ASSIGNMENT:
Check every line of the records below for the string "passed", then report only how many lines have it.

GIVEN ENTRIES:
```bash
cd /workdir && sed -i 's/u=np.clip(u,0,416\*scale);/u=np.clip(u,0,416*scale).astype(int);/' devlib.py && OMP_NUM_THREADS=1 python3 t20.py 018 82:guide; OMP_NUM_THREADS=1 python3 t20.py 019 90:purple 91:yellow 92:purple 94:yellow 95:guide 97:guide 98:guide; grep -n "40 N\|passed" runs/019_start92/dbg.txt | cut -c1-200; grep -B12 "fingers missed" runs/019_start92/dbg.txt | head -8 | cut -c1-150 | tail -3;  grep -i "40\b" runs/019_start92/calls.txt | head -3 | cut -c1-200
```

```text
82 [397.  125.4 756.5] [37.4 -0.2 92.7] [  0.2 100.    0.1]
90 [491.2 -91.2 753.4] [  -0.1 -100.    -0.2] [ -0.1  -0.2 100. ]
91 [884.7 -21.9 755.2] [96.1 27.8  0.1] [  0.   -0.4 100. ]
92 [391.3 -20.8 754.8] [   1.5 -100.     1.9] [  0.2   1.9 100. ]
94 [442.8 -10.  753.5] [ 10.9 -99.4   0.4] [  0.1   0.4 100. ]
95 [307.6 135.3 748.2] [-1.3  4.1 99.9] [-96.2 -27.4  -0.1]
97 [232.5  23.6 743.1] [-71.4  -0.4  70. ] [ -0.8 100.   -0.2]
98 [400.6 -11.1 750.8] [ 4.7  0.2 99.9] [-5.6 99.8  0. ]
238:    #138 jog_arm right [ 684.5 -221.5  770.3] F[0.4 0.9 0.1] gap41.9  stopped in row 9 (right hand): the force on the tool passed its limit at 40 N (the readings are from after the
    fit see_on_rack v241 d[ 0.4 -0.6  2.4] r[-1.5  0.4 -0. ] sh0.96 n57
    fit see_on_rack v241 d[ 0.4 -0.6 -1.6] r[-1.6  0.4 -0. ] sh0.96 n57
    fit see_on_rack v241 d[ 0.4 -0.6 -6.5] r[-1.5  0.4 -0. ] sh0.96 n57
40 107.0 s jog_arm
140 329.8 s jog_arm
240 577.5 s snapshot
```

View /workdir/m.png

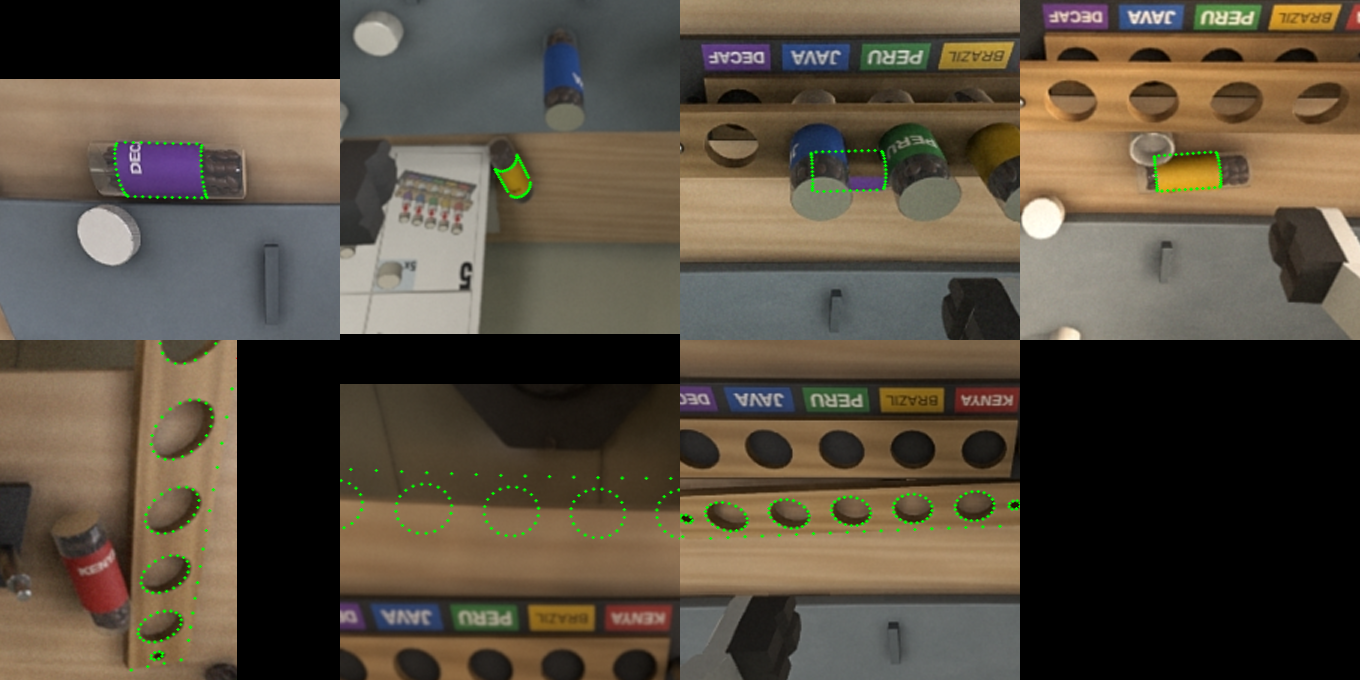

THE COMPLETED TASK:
2